AI for the climate – small tools have a greater impact?

AI has the potential to fundamentally change our world, and when it comes to climate, the right AI solutions can make a huge difference. But instead of focusing on large-scale, general AI systems that try to solve everything at once, we should think the opposite – small, specific AI solutions that can be scaled and used by many.

The real power lies in the exponential effect: individual, smart tools that can be spread and help more people make the right choices in their everyday lives. By combining AI with existing resources, such as legacy technology, crowdsourcing and local knowledge, we can create innovations that truly contribute to a sustainable future.

Repurposed technology – AI that protects the rainforest

One of the most exciting AI solutions for the climate is based on something as simple as used mobile phones. Organizations like Rainforest Connection have shown that old phones can be repurposed to monitor forest areas and prevent illegal logging.

Here’s how it works:

  • The phones are placed high in trees, powered by solar cells and act as listening stations.
  • AI analyzes the sound in real time to identify chainsaws, vehicles, or other sounds that indicate deforestation.
  • When the AI ​​detects suspicious sounds, an alert is sent to forest rangers or local communities who can intervene immediately.
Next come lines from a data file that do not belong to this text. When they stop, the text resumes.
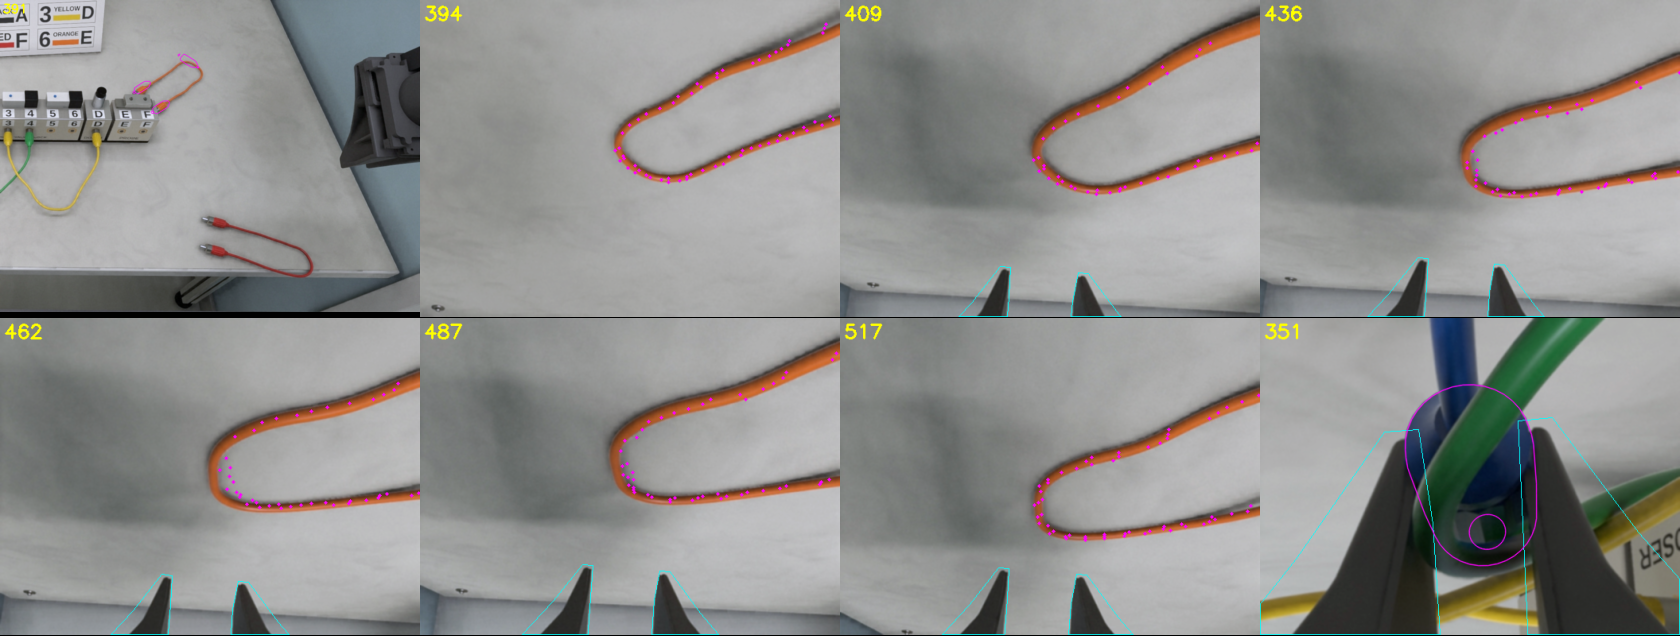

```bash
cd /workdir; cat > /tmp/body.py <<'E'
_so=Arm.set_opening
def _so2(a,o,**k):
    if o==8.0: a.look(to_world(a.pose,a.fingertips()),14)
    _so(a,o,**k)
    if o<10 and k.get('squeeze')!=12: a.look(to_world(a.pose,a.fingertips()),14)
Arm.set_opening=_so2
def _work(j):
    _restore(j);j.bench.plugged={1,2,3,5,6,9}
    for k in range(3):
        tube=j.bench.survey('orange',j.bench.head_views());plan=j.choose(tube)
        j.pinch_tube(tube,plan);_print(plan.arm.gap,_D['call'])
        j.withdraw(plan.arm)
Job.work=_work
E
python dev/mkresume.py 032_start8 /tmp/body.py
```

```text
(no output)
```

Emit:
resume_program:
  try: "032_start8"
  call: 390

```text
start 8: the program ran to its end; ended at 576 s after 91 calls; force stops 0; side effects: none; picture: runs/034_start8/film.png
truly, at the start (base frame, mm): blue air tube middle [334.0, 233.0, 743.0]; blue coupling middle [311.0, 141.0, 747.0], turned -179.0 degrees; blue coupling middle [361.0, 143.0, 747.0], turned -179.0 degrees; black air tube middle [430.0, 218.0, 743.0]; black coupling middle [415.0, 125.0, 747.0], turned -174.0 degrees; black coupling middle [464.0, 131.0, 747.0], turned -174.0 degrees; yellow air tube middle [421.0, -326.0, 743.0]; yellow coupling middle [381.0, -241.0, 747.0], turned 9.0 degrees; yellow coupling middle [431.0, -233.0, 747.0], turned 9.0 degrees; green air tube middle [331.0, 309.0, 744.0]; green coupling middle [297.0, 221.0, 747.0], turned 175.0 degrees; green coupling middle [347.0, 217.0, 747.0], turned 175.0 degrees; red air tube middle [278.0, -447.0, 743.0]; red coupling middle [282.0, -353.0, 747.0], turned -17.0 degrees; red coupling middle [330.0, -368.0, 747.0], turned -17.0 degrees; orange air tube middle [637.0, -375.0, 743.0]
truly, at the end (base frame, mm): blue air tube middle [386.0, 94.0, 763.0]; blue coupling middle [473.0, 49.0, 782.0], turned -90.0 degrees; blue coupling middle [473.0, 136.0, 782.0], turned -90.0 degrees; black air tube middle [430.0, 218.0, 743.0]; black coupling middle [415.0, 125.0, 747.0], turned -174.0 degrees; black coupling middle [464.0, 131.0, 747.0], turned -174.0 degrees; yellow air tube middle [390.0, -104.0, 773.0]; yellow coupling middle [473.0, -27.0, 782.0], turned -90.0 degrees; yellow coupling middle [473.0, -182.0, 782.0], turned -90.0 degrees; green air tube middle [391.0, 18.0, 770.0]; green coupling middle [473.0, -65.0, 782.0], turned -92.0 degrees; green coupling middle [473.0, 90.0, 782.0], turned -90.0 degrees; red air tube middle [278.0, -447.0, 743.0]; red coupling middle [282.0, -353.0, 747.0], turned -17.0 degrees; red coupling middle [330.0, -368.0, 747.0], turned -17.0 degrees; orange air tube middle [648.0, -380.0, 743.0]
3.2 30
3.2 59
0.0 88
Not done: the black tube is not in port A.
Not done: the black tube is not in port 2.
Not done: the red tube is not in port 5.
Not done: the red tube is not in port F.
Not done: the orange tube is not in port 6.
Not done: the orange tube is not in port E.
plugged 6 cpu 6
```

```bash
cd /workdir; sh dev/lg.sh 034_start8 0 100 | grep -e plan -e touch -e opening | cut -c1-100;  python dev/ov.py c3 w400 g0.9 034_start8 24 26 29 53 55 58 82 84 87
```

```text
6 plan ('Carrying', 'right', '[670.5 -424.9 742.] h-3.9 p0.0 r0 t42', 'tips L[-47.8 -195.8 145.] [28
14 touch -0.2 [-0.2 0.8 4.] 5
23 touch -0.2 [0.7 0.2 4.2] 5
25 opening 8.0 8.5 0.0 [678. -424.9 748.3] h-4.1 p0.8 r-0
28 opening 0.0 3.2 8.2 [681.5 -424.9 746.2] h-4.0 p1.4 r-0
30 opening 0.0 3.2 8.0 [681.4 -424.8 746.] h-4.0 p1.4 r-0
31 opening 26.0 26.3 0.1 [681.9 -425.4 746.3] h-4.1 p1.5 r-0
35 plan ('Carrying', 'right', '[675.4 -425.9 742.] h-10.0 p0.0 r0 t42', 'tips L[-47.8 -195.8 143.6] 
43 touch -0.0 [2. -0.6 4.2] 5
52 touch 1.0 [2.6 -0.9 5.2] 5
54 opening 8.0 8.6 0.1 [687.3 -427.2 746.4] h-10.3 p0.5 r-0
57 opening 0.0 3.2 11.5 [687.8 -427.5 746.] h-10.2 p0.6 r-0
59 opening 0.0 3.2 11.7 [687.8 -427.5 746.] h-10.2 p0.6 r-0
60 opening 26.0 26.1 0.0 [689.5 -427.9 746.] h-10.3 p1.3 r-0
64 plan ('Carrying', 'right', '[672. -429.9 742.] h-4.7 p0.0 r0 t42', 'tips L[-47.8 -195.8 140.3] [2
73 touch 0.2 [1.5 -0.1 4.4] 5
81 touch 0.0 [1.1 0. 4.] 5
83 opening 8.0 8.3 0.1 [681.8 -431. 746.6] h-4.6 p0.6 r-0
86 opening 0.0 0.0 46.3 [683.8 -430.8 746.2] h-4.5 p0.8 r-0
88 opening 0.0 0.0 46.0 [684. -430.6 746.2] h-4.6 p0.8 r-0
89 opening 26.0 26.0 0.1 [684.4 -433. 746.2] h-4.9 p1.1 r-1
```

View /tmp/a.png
This type of AI is simple but powerful. It specializes in a single task – listening for signs of deforestation – and does it better than a human monitor. By spreading these devices across large areas of forest, we can create a global safety net that stops logging before it happens.

AI and climate monitoring – smart sensors instead of satellites

Many climate problems, such as deforestation, water scarcity, and air pollution, are currently monitored primarily with satellite images and big data systems. But what if we instead built networks of small, local AI devices that work together?

Examples of decentralized climate AI:

  • Cheap AI-powered sensors in rivers that monitor water quality in real time and warn of pollution.
  • AI models that analyze soil quality and help small farmers optimize their crops without overusing water or fertilizers.
  • Small, autonomous drones that can detect forest fires before they spread.

All of these solutions have something in common: they are simple, inexpensive, and can be used by local communities without requiring advanced technical knowledge.

AI for sustainable cities and energy optimization

AI can also help create more sustainable cities by analyzing data and optimizing energy use, traffic flows, and resource management.

Examples of AI solutions for urban development:

  • AI for climate-adapted urban planning – By analyzing weather data, traffic patterns, and energy consumption, AI can help design sustainable cities with greener transportation solutions and energy-efficient buildings.
  • AI-powered microgrids for renewable energy – Smart algorithms can optimize the flow of energy in local power grids by predicting demand and maximizing the use of solar and wind energy, reducing dependence on fossil fuels.

 

AI that reduces food waste and promotes circular economy

Another important use case for AI is to reduce resource consumption and food waste, which is a crucial factor in reducing climate impact.

Examples of AI solutions for resource efficiency:

  • AI that reduces food waste – By analyzing consumer behavior, AI can help stores and restaurants optimize their inventory and reduce food waste, which both saves resources and reduces climate impact.
  • AI in the circular economy – Automated systems can identify materials in waste and streamline recycling processes, allowing more resources to be reused instead of being wasted.

The future may be small-scale collaborative AI – not an omniscient superintelligence

We often talk about AI as if it were a single, central intelligence that will solve all our problems for us. But if we really want to use AI to address climate change, we need to think the other way around.

From central AI to decentralized AI:

  • Instead of creating an omniscient climate AI, build thousands of small AI models that solve specific problems.
  • Instead of collecting huge amounts of data into a single supermodel, let AI devices analyze the data locally and share results.
  • Instead of focusing on maximum computing power, make AI so simple and cheap that it can run on an old phone or a Raspberry Pi.

The real power of AI for climate lies not in making it bigger – but in making it smarter, more accessible and more adapted to local needs.

AI as a toolbox for climate

The climate issue is one of humanity’s greatest challenges, and AI can be part of the solution – but only if we use it right.

By focusing on small-scale AI solutions that can be spread and interact, we can create an exponential effect where millions of small actions make a difference. It’s about giving people the tools to do the right thing rather then trying to solve everything from a central point.

The climate AI of the future may be simple, scalable and accessible and help us act, not just analyze.